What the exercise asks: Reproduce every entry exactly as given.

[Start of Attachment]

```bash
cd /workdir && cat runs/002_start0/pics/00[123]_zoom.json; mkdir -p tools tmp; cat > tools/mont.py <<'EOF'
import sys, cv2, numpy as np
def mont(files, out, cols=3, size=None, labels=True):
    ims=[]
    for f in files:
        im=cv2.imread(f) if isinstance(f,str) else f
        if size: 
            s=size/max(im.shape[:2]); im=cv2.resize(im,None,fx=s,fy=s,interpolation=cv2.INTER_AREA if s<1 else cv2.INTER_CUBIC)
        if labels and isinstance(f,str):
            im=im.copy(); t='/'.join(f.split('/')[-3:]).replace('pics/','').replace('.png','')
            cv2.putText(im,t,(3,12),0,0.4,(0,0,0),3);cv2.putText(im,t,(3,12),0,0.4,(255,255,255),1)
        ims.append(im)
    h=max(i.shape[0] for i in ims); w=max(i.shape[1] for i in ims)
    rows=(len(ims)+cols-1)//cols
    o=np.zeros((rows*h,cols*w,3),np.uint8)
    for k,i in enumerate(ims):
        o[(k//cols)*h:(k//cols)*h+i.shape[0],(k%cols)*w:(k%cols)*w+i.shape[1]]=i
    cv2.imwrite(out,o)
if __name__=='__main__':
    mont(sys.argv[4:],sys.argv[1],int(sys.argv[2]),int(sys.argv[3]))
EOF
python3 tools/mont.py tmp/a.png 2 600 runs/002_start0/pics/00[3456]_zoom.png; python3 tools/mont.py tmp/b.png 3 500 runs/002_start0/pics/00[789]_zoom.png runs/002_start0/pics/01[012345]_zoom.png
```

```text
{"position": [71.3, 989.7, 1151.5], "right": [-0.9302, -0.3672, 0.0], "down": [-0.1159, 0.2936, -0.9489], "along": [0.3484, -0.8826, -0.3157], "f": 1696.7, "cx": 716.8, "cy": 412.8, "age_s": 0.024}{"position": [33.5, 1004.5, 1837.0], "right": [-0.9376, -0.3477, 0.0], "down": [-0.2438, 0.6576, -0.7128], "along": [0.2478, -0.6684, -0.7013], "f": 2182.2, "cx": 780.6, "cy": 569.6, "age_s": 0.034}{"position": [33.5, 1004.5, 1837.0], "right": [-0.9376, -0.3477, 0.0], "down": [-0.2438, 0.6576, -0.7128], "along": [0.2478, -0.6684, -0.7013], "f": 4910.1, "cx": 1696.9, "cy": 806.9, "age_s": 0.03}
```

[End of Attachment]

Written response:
```bash
cd /workdir && cat runs/002_start0/pics/00[123]_zoom.json; mkdir -p tools tmp; cat > tools/mont.py <<'EOF'
import sys, cv2, numpy as np
def mont(files, out, cols=3, size=None, labels=True):
    ims=[]
    for f in files:
        im=cv2.imread(f) if isinstance(f,str) else f
        if size: 
            s=size/max(im.shape[:2]); im=cv2.resize(im,None,fx=s,fy=s,interpolation=cv2.INTER_AREA if s<1 else cv2.INTER_CUBIC)
        if labels and isinstance(f,str):
            im=im.copy(); t='/'.join(f.split('/')[-3:]).replace('pics/','').replace('.png','')
            cv2.putText(im,t,(3,12),0,0.4,(0,0,0),3);cv2.putText(im,t,(3,12),0,0.4,(255,255,255),1)
        ims.append(im)
    h=max(i.shape[0] for i in ims); w=max(i.shape[1] for i in ims)
    rows=(len(ims)+cols-1)//cols
    o=np.zeros((rows*h,cols*w,3),np.uint8)
    for k,i in enumerate(ims):
        o[(k//cols)*h:(k//cols)*h+i.shape[0],(k%cols)*w:(k%cols)*w+i.shape[1]]=i
    cv2.imwrite(out,o)
if __name__=='__main__':
    mont(sys.argv[4:],sys.argv[1],int(sys.argv[2]),int(sys.argv[3]))
EOF
python3 tools/mont.py tmp/a.png 2 600 runs/002_start0/pics/00[3456]_zoom.png; python3 tools/mont.py tmp/b.png 3 500 runs/002_start0/pics/00[789]_zoom.png runs/002_start0/pics/01[012345]_zoom.png
```

```text
{"position": [71.3, 989.7, 1151.5], "right": [-0.9302, -0.3672, 0.0], "down": [-0.1159, 0.2936, -0.9489], "along": [0.3484, -0.8826, -0.3157], "f": 1696.7, "cx": 716.8, "cy": 412.8, "age_s": 0.024}{"position": [33.5, 1004.5, 1837.0], "right": [-0.9376, -0.3477, 0.0], "down": [-0.2438, 0.6576, -0.7128], "along": [0.2478, -0.6684, -0.7013], "f": 2182.2, "cx": 780.6, "cy": 569.6, "age_s": 0.034}{"position": [33.5, 1004.5, 1837.0], "right": [-0.9376, -0.3477, 0.0], "down": [-0.2438, 0.6576, -0.7128], "along": [0.2478, -0.6684, -0.7013], "f": 4910.1, "cx": 1696.9, "cy": 806.9, "age_s": 0.03}
```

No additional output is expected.